Factoring is a financing arrangement in which a business sells its accounts receivable (invoices) to a third party (the factor) at a discount in exchange for immediate cash. The factor then collects the full amount from the customers. Factoring can be recourse (the seller bears the credit risk) or non-recourse (the factor bears it).
How It Works
- Business sells goods or services and generates invoices.
- Business assigns the invoices to a factor at an agreed discount (typically 1-5%).
- Factor advances 70-90% of invoice value immediately.
- Factor collects the invoice from the customer at maturity.

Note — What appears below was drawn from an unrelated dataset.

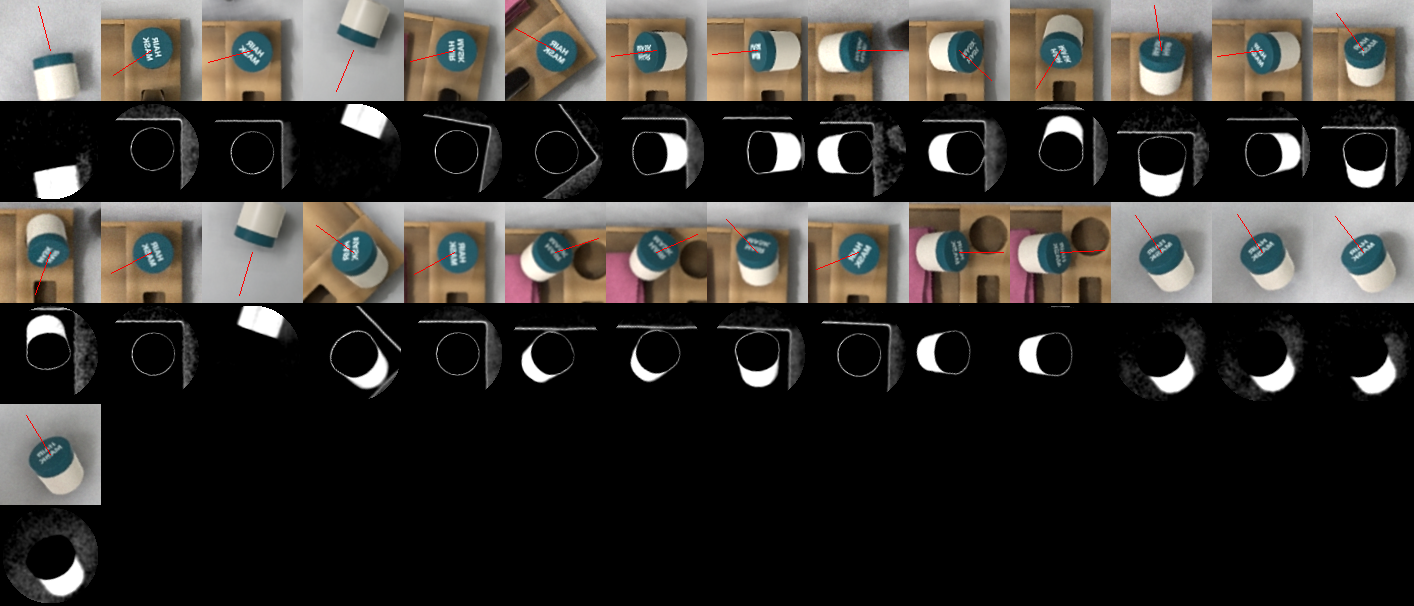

- Factor remits the balance to the business after deducting fees.
Saudi Context
SAMA-regulated factoring providers and Saudi banks (Al Rajhi, SNB, Riyad, ANB) offer factoring and invoice financing to Saudi SMEs and mid-corporates, particularly in trading, contracting, and manufacturing where customer payment cycles can exceed 90 days. Kafalah’s invoice financing program guarantees a portion of factoring lines for qualifying SMEs. ZATCA’s e-invoicing creates structured invoice data that streamlines factor onboarding.
Example
A contractor has SAR 10 million in invoices receivable from a government customer, payable in 90 days. A factor advances 85% (SAR 8.5 million) immediately at a 3% discount and SAR 50,000 service fee. After 90 days the factor collects SAR 10 million and remits SAR 1.15 million to the contractor (10m – 8.5m advanced – 0.3m discount – 0.05m fee).